Pierre Lemaître examine chez son personnage toutes les faces de la culpabilité, son mal de vivre, et ses hantises. Maître du Noir, sous des dehors innocents, l’auteur suscite de l'empathie chez le lecteur tant pour le jeune assassin dont le mensonge est irrévocable que pour l’innocente victime et sa famille. Rencontrera-t-il un jour le Châtiment? Des années plus tard, Antoine est devenu médecin et a quitté le village maudit. L'homme mûr est toujours hanté par ce passé inavouable et torturé par le remords. Il doit revenir au village voir sa mère malade. Et elle lui apprend qu’un projet immobilier va s’installer sur le bois à l'abandon… La peur resurgit. Le destin se refermera-t-il sur l’enfant assassin? La fin ironique et haletante du livre est digne d’Edgar Poe ou de Roald Dahl! On referme le livre, l’esprit pénétré de questions…
Curieux roman.
Critique de Monocle (tournai, Inscrit le 19 février 2010, 64 ans) - 28 juillet 2016
La première moitié du roman parle d'Antoine, douze ans, qui tue accidentellement un garçonnet de six ans. La scène n'a pas de témoin et par peur Antoine ira cacher le cadavre.
C'est la partie la plus fine. L'auteur excelle dans ces descriptions où la peur, la honte et le remord torturent Antoine. Et puis c'est l'ouragan qui lave le péché.
La seconde partie se déroule 15 ans plus tard. Je m'étonne de voir que la plume de l'auteur tremble et dérape. Le texte tombe même franchement dans le banal avec des expressions éculées. L'histoire elle même semble se perdre. On est loin de la parfaite maitrise de "Au revoir là-haut".
La fin sauve le roman. Certains diront qu'elle était prévisible ; pour ma part je n'ai rien vu venir et j'ai été bien bluffé. Je dirai qu'elle donne de la cohérence à l'ensemble.
Une vie de peur
Critique de Pascale Ew. (, Inscrite le 8 septembre 2006, 57 ans) - 16 juin 2016
Antoine passe par toutes sortes de phases : peurs, remords, lâcheté, tentative de suicide. Cette affaire le hante et l'inquiétude le poursuit.

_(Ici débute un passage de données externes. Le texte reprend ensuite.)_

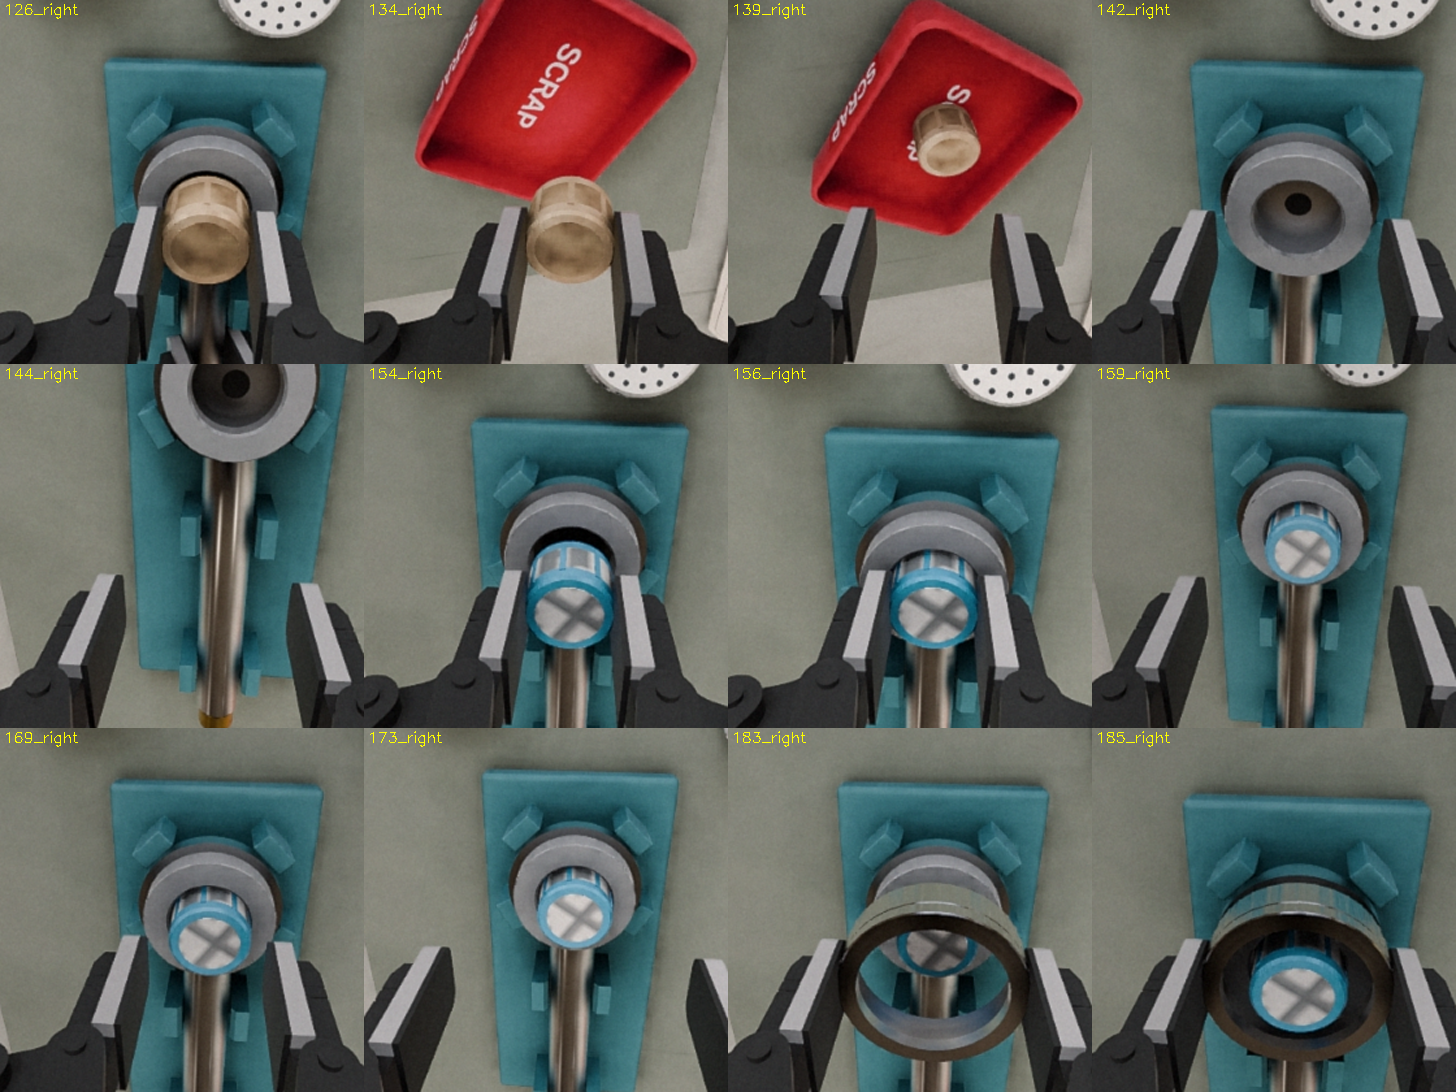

Ce roman ressemble comme deux gouttes d'eau à une histoire à la Armel Job, sauf qu'il se passe en France. Ses thèmes favoris s'y retrouvent en effet : un village où tout le monde se connaît, où les rumeurs se propagent à la vitesse du vent et où les querelles ont la dent dure; un crime et son enquête, avec pour décor la culpabilité ou la peur qui ronge. Peu d'action, mais une interrogation sur ce qui peut motiver les choix dans la vie.